La distancia entre “lo que deberían ser las cosas” y “lo que son las cosas”, como siempre, sigue siendo inmensa. Sobre todo, si nos enfocamos en el plural o si lo hacemos en el singular

Emiliano Monge
Personal sanitario lleva el cuerpo de una persona fallecida por covid-19 este viernes en Ciudad Juárez.
Personal sanitario lleva el cuerpo de una persona fallecida por covid-19 este viernes en Ciudad Juárez.LUIS TORRES (EFE)

En su extraordinario ensayo La carrera por el segundo lugar, el autor norteamericano William Gaddis radiografía el fracaso moral de su país.

La máquina que utiliza para llevar a cabo dicha radiografía —los Rayos X, pues, con los que capta las esencias de la nación, el sistema, la clase política y la sociedad en la que le tocó vivir— no es otra que una lucidez apabullante y una mirada particularmente atenta a la famosa “cultura del éxito” estadounidense.

Dicha cultura, asevera Gaddis —con esa maestría en el uso del lenguaje que hace de Jota erre y Los reconocimientos dos de las cumbres de la literatura en inglés, sin las cuales, además, no se podría explicar a Thomas Pynchon o a Don DeLillo—, es resultado de la más perversa copulación entre el protestantismo y el capitalismo, cuyo bastardo es esa nociva idea de que los pobres son pobres porque lo merecen, mientras que los dominantes lo son porque son los más virtuosos.

Se ha escrito mucho, sin duda, sobre este ensayo que Gaddis publicara originalmente en Harpers Magazine, pues The Wall Street Journal, publicación para la que había sido escrito originalmente, se negó terminantemente a publicarlo. Casi siempre, sin embargo, la crítica se ha limitado a los temas que he mencionado antes, además de subrayar la manera en la que el autor de Su pasatiempo favorito, Gótico carpintero y Ágape se paga entreteje la historia del siglo XX norteamericano con la historia de su literatura, pues los escritores —así como sus personajes— son, para Gaddis, ejemplo de eso que los Estados Unidos designa como “los perdedores”.

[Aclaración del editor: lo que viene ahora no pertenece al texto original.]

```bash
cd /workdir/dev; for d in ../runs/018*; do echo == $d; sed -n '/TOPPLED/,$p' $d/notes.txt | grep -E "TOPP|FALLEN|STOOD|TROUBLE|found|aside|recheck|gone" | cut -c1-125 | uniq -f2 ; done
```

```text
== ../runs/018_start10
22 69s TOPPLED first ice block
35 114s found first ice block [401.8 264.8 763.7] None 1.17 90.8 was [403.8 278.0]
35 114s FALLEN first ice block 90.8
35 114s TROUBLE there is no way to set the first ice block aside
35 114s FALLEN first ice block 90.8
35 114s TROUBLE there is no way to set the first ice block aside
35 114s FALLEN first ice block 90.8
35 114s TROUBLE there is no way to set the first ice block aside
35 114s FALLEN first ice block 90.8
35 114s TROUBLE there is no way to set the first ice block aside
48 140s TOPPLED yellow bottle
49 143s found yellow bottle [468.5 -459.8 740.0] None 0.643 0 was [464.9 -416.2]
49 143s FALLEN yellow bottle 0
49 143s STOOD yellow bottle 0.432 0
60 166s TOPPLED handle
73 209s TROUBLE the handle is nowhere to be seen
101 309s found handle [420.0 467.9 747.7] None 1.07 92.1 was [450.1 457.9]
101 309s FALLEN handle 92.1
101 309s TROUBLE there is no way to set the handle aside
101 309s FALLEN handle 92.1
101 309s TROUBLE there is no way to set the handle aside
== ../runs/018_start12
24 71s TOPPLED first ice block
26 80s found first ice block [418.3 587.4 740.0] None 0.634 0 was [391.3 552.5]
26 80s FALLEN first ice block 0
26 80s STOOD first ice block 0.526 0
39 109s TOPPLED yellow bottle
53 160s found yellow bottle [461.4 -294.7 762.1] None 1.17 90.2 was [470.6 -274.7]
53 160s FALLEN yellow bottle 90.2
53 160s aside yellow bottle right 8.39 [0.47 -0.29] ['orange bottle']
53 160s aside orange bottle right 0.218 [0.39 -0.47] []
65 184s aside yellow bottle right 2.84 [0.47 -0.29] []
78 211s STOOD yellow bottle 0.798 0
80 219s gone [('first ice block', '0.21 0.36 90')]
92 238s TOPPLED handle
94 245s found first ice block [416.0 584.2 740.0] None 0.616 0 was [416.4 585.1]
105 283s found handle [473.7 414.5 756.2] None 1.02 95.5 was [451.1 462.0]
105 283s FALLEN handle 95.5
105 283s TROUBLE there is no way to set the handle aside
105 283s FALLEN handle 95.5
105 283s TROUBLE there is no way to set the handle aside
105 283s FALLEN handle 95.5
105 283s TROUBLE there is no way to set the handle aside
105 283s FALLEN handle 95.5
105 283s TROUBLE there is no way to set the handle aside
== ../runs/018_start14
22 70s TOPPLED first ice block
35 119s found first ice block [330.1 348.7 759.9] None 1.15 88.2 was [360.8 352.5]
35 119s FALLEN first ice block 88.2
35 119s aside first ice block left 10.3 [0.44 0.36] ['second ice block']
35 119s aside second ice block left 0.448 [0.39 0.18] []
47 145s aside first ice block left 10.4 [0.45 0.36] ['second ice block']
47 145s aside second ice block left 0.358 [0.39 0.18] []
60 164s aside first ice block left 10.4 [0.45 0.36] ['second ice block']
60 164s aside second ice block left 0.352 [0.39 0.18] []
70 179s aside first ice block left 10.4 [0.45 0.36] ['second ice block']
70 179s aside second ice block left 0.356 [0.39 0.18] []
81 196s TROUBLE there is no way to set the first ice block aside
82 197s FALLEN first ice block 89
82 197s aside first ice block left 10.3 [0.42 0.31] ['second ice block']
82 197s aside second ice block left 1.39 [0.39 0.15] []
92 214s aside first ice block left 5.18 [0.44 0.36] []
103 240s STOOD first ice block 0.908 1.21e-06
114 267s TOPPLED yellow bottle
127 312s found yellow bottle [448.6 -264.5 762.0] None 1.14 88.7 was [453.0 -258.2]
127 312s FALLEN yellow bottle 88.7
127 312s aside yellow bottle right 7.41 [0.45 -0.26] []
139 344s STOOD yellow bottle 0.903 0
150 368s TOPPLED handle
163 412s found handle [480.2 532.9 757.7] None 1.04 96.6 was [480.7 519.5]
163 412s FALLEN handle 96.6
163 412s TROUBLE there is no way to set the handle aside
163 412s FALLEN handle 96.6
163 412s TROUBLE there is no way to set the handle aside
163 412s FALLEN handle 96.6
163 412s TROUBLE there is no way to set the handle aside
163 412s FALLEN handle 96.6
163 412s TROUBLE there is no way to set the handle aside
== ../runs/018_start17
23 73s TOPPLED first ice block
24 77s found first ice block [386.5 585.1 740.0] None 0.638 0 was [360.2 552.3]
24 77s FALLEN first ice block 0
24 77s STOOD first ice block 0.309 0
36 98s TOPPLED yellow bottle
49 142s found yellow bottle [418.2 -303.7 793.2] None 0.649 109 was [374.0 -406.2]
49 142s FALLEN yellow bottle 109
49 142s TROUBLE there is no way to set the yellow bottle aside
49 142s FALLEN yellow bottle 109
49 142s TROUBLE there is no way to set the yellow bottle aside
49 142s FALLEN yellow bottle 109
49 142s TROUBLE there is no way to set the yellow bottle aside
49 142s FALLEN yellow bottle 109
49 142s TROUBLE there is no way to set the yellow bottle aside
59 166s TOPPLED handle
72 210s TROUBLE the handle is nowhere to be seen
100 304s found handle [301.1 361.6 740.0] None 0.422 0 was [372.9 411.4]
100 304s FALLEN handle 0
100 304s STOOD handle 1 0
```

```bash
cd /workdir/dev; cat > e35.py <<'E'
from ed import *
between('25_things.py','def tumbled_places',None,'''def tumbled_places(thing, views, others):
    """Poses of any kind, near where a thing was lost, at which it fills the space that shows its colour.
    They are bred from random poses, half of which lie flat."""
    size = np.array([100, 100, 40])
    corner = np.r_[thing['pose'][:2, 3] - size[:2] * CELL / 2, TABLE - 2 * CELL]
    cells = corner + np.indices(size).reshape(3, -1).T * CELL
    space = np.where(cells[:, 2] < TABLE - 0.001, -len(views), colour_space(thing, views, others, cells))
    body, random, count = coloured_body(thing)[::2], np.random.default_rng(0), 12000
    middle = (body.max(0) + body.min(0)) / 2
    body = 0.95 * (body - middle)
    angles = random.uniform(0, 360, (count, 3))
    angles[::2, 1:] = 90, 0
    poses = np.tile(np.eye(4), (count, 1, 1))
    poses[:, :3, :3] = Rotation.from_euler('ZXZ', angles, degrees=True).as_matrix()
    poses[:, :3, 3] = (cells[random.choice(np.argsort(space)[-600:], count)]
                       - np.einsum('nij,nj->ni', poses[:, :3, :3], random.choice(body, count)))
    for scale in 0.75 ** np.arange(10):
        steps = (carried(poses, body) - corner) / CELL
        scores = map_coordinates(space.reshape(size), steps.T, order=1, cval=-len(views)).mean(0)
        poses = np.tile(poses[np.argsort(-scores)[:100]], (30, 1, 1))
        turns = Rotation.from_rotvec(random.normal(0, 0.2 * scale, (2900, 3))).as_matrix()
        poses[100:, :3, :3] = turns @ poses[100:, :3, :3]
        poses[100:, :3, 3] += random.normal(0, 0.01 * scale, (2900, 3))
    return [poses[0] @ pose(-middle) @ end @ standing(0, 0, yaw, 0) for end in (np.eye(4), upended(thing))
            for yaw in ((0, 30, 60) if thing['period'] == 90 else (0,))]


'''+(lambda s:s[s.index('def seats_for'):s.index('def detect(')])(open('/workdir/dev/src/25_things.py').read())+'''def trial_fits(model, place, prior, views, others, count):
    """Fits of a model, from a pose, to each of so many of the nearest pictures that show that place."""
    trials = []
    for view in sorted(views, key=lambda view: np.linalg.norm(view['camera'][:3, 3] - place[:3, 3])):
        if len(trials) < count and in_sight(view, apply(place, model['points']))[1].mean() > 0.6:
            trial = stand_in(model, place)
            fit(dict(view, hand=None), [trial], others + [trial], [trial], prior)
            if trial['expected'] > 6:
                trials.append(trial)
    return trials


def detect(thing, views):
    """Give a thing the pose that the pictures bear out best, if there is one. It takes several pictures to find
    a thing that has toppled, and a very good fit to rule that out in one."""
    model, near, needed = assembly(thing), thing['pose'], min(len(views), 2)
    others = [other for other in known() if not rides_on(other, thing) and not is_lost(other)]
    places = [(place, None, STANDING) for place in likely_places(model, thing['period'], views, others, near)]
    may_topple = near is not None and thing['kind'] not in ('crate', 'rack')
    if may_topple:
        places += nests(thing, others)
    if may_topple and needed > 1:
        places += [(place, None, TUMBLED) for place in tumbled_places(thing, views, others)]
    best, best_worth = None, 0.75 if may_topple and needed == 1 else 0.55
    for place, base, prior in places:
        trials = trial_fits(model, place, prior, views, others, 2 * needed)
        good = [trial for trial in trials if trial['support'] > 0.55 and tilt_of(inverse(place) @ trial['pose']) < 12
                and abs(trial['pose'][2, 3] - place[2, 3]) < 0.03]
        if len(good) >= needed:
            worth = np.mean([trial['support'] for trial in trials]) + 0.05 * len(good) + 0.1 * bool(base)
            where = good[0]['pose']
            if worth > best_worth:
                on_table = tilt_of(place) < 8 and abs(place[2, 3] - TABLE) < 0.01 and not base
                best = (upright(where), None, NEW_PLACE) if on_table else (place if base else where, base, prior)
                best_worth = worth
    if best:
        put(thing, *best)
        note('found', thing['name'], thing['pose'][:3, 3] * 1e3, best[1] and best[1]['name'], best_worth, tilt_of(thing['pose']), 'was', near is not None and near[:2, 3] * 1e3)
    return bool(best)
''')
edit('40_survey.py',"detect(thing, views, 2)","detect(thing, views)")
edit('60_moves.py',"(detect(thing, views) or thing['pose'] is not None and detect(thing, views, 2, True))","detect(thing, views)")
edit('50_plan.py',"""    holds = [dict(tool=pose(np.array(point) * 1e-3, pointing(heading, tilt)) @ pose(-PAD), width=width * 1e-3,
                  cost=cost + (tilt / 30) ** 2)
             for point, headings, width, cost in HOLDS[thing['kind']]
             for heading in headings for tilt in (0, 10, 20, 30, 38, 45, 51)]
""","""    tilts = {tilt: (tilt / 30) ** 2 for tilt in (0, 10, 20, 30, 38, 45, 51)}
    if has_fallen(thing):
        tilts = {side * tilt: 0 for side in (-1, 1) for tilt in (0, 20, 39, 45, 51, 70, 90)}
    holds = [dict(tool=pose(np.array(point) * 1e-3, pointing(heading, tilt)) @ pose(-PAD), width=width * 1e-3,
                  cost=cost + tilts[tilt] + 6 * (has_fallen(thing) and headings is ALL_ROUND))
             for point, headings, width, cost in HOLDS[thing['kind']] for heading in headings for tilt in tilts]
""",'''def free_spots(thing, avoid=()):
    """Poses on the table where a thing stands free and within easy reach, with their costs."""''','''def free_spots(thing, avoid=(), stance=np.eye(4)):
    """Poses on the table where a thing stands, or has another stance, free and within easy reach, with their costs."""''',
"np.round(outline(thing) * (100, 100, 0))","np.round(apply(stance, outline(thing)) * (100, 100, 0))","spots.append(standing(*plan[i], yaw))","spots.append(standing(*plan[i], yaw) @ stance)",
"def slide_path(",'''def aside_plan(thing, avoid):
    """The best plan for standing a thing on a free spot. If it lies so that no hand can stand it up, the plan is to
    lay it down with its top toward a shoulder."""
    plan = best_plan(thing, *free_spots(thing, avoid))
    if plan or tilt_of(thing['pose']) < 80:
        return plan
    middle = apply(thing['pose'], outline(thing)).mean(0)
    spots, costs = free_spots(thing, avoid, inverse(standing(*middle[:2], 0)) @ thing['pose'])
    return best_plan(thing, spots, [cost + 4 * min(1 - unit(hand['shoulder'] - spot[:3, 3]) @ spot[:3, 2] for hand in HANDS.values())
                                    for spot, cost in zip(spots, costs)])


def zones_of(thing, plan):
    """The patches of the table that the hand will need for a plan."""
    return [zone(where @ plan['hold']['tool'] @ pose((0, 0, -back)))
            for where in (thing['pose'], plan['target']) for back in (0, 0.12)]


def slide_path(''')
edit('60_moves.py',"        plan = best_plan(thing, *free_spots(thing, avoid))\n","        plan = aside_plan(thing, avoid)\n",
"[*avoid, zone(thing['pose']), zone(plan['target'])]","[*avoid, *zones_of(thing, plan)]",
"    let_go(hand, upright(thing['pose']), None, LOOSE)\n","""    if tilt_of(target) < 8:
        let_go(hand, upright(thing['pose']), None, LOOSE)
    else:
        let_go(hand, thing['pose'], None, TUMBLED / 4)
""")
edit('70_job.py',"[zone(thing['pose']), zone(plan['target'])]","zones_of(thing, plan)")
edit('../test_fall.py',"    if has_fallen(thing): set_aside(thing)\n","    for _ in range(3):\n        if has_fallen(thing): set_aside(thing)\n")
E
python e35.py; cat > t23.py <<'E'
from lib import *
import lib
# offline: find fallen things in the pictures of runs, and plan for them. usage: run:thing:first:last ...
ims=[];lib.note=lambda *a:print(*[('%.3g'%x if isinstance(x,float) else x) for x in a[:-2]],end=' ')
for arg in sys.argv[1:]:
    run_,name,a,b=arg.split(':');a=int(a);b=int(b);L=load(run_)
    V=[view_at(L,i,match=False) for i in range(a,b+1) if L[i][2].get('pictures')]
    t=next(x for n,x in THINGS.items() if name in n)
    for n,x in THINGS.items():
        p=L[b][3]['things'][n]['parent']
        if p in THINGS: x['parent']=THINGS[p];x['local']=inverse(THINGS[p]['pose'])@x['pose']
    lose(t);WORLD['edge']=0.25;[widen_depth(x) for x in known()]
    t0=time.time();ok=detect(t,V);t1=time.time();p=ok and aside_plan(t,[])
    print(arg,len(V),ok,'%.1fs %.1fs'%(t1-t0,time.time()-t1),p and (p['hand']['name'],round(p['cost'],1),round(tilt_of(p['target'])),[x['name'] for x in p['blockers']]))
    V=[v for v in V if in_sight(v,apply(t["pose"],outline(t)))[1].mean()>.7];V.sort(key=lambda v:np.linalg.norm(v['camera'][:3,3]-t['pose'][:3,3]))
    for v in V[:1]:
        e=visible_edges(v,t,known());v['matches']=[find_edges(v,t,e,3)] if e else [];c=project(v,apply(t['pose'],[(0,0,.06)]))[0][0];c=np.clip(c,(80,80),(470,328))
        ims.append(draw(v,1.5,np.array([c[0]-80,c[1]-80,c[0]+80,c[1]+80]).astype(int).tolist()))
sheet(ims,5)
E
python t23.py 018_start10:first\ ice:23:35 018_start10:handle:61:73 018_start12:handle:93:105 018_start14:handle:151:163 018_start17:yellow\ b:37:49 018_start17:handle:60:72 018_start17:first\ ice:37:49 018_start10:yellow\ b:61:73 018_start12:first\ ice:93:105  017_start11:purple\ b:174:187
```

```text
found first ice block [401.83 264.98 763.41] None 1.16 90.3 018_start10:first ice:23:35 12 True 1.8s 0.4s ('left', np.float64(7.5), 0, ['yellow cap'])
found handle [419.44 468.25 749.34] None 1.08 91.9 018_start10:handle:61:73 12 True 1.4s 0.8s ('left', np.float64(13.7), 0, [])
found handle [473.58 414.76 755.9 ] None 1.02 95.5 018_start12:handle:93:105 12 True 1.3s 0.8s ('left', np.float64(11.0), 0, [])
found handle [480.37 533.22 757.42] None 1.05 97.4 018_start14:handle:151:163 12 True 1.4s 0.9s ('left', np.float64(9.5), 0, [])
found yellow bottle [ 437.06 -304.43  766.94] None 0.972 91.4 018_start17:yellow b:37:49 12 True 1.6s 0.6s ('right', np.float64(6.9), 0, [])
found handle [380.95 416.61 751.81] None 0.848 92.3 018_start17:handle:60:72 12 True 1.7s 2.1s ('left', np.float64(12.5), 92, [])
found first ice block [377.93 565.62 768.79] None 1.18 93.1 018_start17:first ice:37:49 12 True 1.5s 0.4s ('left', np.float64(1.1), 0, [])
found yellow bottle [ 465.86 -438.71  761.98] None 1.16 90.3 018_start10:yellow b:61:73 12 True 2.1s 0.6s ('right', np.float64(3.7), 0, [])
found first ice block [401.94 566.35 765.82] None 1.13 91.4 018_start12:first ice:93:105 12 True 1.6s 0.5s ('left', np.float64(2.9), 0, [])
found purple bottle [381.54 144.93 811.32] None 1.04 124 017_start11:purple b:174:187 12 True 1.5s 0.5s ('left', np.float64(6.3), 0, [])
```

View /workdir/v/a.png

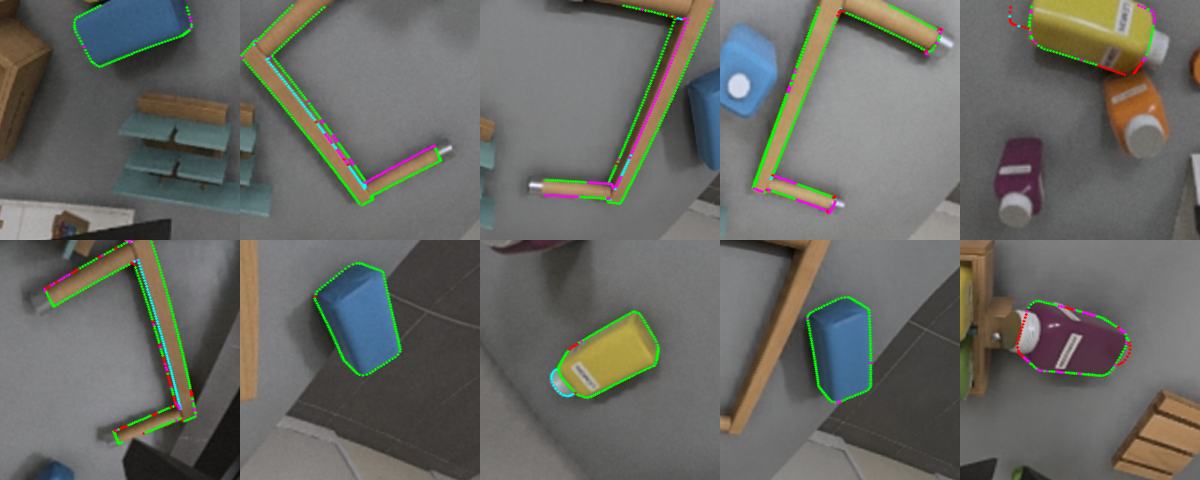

“Sin una historia larga ni un sistema de clases, con la idea de que disponemos de una libertad absoluta para hacer lo que queramos y ser lo que deseemos, enfrentamos el problema de qué es lo que vale la pena hacer de verdad. Y en el campo de la ficción, este desafío adopta la forma de ‘lo que deberían ser las cosas’ en oposición a ‘lo que son las cosas’. Estamos ocupados desenredando lo que asumimos como una historia sin pasado, una derivación de la ética protestante según la cual una obra que aspire a ser honesta debe producir buenos ingresos; los ingresos se convierten en el objetivo; y el objetivo produce ingresos. Esto ha producido la filosofía pragmática estadounidense, en la que el propio interás se convierte en el objetivo desde el punto de vista, con demasiada frecuencia, de ‘lo que son las cosas’ y no del de ‘lo que deberían ser’”.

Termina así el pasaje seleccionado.